Elle se souvenait : la fièvre, les potions et sa peau qui flétrissait à vue d’œil! Puis ces visions d'horreur qui hantaient ses rêves, peuplés de gobelins et de leprechauns! Elle était redevenue elle-même depuis, mais s'était toujours questionnée sur la cause de cette maladie! Morgane? Arthur? Non, Morgane peut-être, mais Arthur n'avait pas ces pouvoirs là. Arthur et Morgane unis pour sa perte? A cause de Lancelot qu'elle avait élevé et qui l'avait abandonnée, elle sa mère adoptive, pour aller "aimer" la reine Guenièvre…

Elle le revoyait et se dit qu'elle n'aurait pas dû agir ainsi peut-être avec Merlin. Les sœurs savaient sûrement quelque chose qu'elle, Viviane, ignorait. Tout était redevenu morne et triste. Elle usa d'un sort presque oublié mais il ne fonctionnait plus!
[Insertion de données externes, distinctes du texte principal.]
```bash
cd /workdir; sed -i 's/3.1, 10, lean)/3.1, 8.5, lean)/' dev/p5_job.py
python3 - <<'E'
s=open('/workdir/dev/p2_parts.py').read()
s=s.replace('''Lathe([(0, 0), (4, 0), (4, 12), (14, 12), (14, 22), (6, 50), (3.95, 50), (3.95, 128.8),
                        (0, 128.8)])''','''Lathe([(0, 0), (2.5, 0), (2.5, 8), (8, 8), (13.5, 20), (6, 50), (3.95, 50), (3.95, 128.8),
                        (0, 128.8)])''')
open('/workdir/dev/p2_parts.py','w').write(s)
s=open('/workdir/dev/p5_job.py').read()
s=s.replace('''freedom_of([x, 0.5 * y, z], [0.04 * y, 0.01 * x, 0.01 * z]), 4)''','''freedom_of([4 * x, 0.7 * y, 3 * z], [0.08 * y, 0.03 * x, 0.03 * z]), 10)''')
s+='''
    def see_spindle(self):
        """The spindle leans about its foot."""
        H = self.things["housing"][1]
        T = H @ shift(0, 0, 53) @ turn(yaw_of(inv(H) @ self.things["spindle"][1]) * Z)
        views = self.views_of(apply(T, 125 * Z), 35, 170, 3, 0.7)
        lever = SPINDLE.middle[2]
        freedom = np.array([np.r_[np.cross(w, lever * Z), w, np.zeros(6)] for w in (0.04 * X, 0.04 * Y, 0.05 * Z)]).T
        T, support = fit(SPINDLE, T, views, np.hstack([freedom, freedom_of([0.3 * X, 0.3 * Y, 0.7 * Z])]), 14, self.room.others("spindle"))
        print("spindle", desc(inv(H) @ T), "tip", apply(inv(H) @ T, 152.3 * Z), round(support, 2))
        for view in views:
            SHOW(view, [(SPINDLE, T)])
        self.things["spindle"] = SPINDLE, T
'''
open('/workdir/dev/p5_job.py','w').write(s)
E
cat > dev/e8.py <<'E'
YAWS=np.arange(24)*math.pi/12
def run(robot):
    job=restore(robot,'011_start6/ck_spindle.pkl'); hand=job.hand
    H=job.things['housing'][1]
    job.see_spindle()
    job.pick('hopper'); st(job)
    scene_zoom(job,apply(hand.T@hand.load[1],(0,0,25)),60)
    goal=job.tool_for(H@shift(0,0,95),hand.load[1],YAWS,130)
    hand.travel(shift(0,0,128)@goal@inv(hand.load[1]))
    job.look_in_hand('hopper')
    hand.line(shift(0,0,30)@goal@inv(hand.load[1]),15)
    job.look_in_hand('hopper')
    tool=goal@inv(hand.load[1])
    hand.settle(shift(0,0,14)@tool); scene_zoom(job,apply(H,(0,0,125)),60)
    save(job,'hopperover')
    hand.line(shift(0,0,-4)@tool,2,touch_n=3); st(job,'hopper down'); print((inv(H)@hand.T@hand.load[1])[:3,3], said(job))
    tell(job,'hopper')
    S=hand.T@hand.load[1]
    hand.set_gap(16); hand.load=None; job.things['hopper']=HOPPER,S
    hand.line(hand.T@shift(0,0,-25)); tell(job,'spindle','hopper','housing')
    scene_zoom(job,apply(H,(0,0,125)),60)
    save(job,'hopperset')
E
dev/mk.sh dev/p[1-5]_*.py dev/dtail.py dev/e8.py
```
Ses pouvoirs, ses pouvoirs partis?     
Cette fois c'était sur, il y avait ou y avait eu conspiration !     
   
Pleins pouvoirs avaient été donnés, mais à qui? 
                           
Elle leva le yeux et vit le ciel de Brocéliande comme elle ne l'avait jamais vu: plombé et noir avec d'énormes nuages s’amoncelant juste au-dessus de sa tête! Merlin lui en voulait à mort et ne la pardonnerait pas. Il ne l'aimait  plus, c'était certain. Elle s'assit sur une grosse pierre grise et pleura. Ses larmes coulaient le long de ses joues et venaient mouiller sa robe, elle oubliait son honneur et se laissait couler à terre, s'abandonnait à cette terre qui avait été son berceau. Et la terre ne lui répondait même plus!   

Au loin, la licorne demeurait immobile comme si elle attendait quelque événement spectaculaire.

Ses yeux rencontrèrent ceux de l’animal mythique....Viviane cessa de pleurer!